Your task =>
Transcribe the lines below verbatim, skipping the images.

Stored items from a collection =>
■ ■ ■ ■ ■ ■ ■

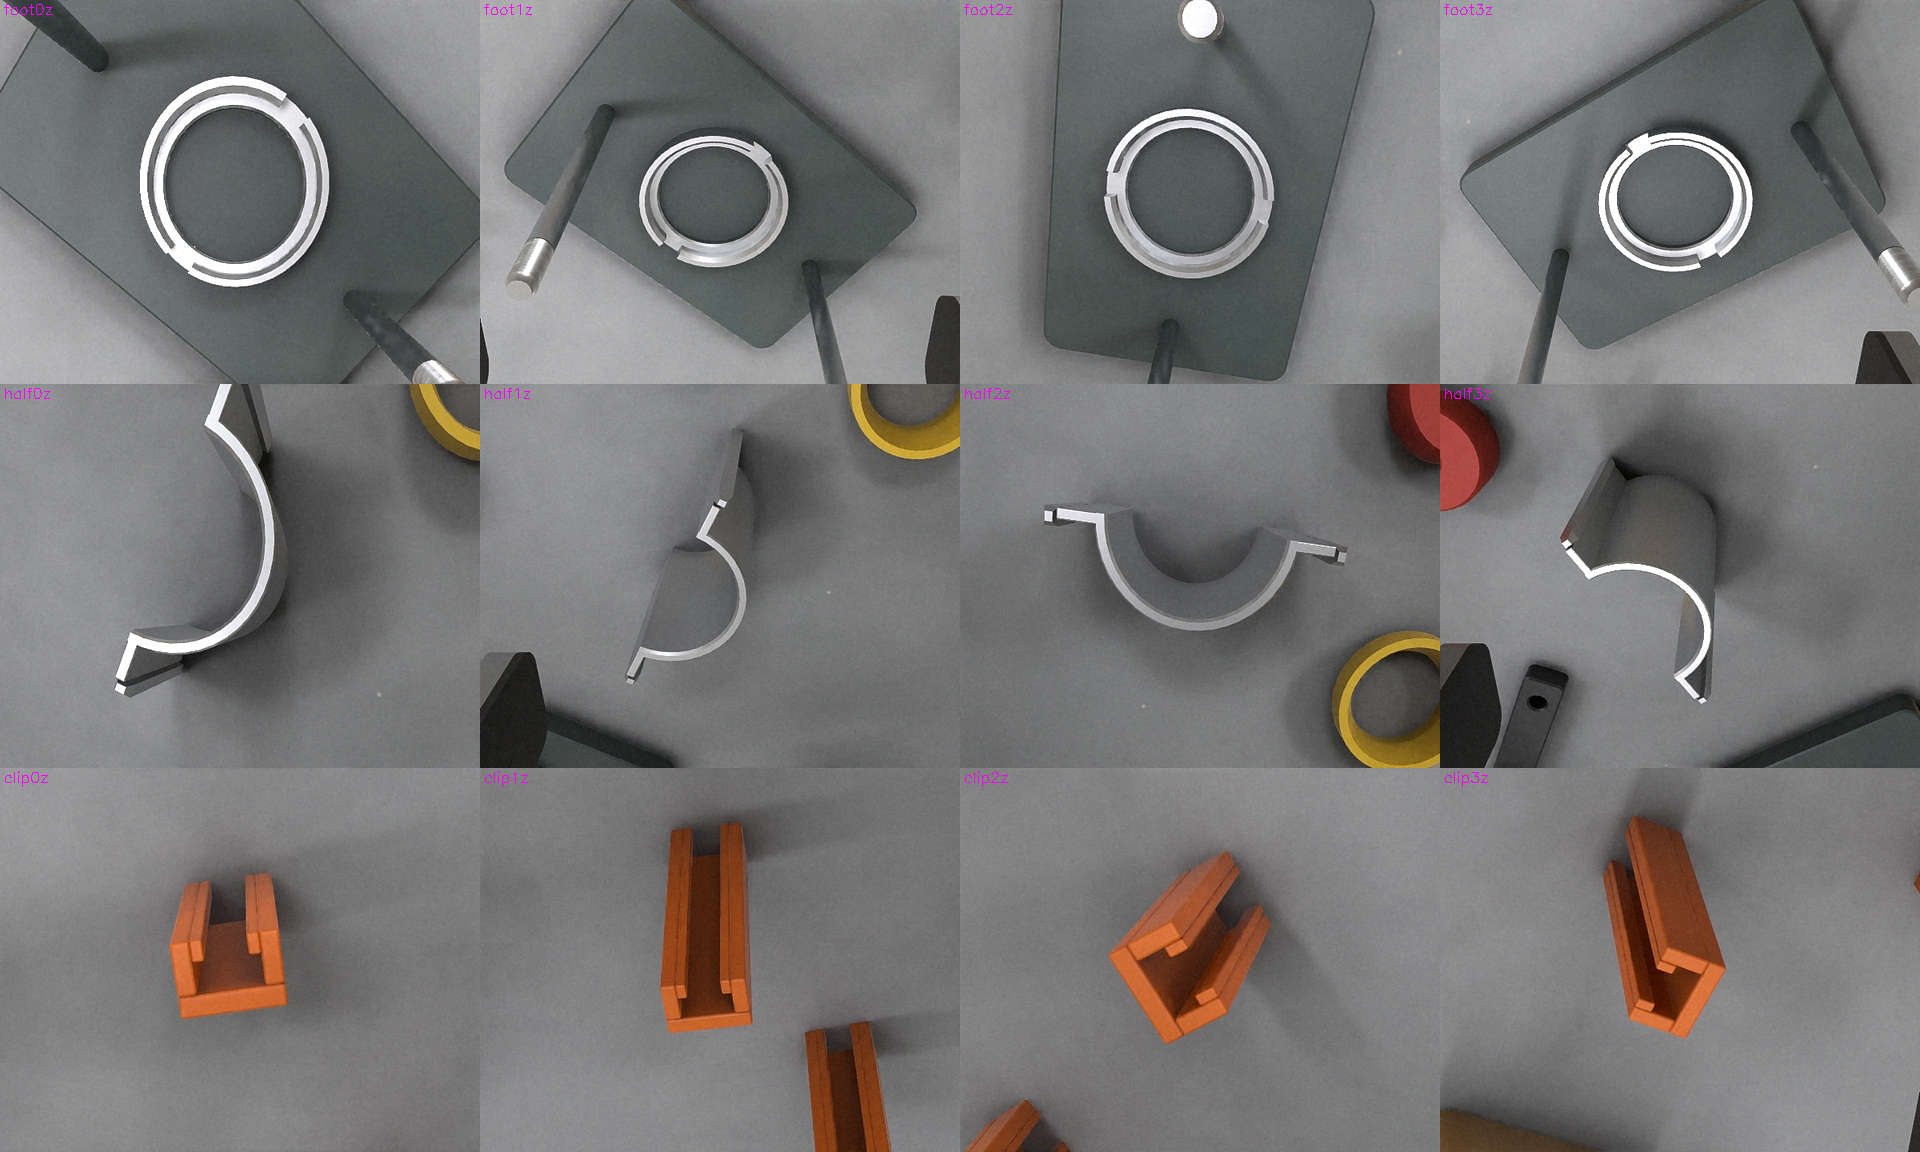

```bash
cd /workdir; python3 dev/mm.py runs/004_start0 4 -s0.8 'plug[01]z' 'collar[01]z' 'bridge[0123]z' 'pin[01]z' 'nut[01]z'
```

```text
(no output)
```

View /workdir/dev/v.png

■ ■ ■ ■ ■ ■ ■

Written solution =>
```bash
cd /workdir; python3 dev/mm.py runs/004_start0 4 -s0.8 'plug[01]z' 'collar[01]z' 'bridge[0123]z' 'pin[01]z' 'nut[01]z'
```

```text
(no output)
```

View /workdir/dev/v.png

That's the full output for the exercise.